My notes on Google Research's new paper describing "pipe syntax", their alternative syntax for SQL queries which they've been rolling out internally since February simonwillison.net/2024/Aug/24/

20 comments
Simon Willison

Google Research published the paper as a two-column PDF with no HTML equivalent, so as an experiment I uploaded that PDF to Google AI Studio and told gemini-1.5-pro-exp-0801 "Convert this document to neatly styled semantic HTML" - it did pretty well! static.simonwillison.net/stati

Simon Willison

... possibly too well, six hours after I published that it was already the third search result on Google for the title of the paper!
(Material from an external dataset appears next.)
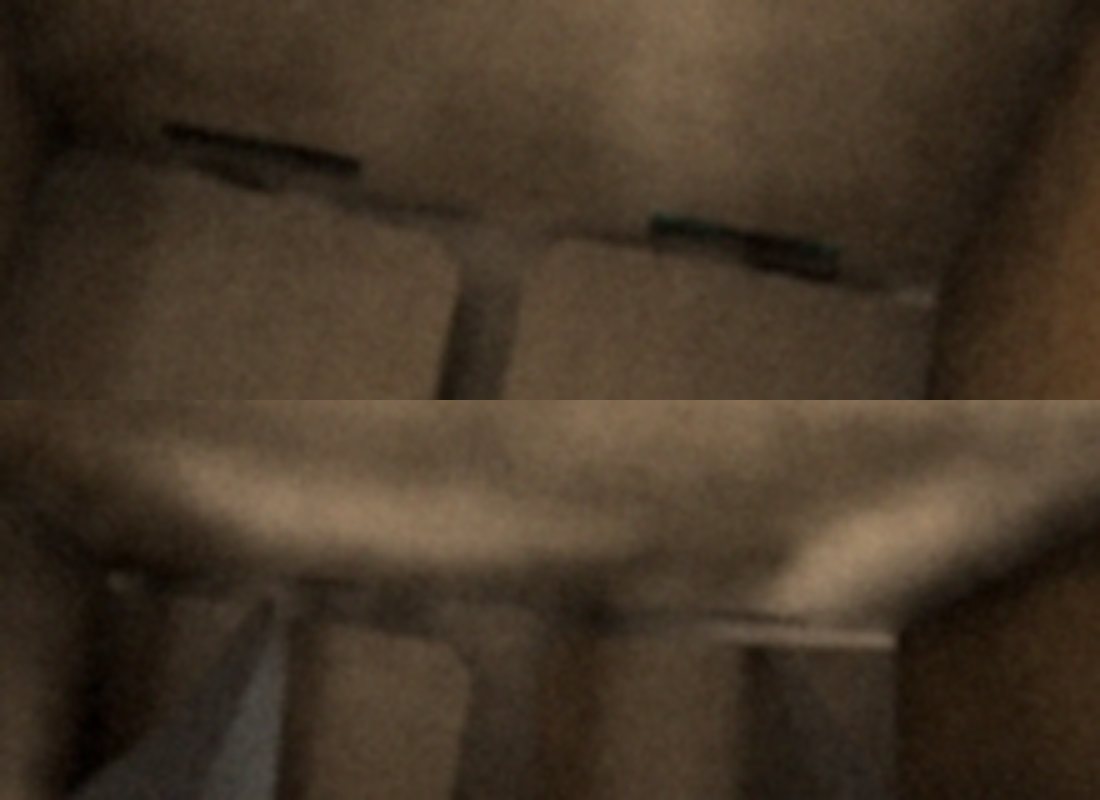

Since I hadn't reviewed the conversion for correctness I've now added a meta tag to de-index it from the search engine

aos_

@simon I’ve recently started digging into Elixir and the library used for database abstraction called Ecto has this as a feature. It’s really nice: hexdocs.pm/ecto/Ecto.Query.htm

Leon Bambrick

@simon interesting!

I noticed that (on iOS Safari) I couldn’t use “dark night” plugin to turn it into dark mode. (Thought I could use reader mode to darken it).

Any idea if this is something you’ve explicitly blocked via a meta tag?

(My main reason for wanting to view the original as html was to aid legibility, particularly by having it in darkmode. My eyes are flaring up with photophobia and it’s literally agonising to read black on white at the moment.)

Leon Bambrick

@simon

“REFERENCES

(A long list of references, which I won't reproduce here to save space.)”

I know it’s mean to laugh at the poor AI that is doing the best it can… but there’s always space in html. 🙂

(Thank you for this conversion btw.)

Adriano

@simon Saw this pass by, and the combo
"It did pretty well!
[...]
Since I hadn't checked the conversion for correctness..."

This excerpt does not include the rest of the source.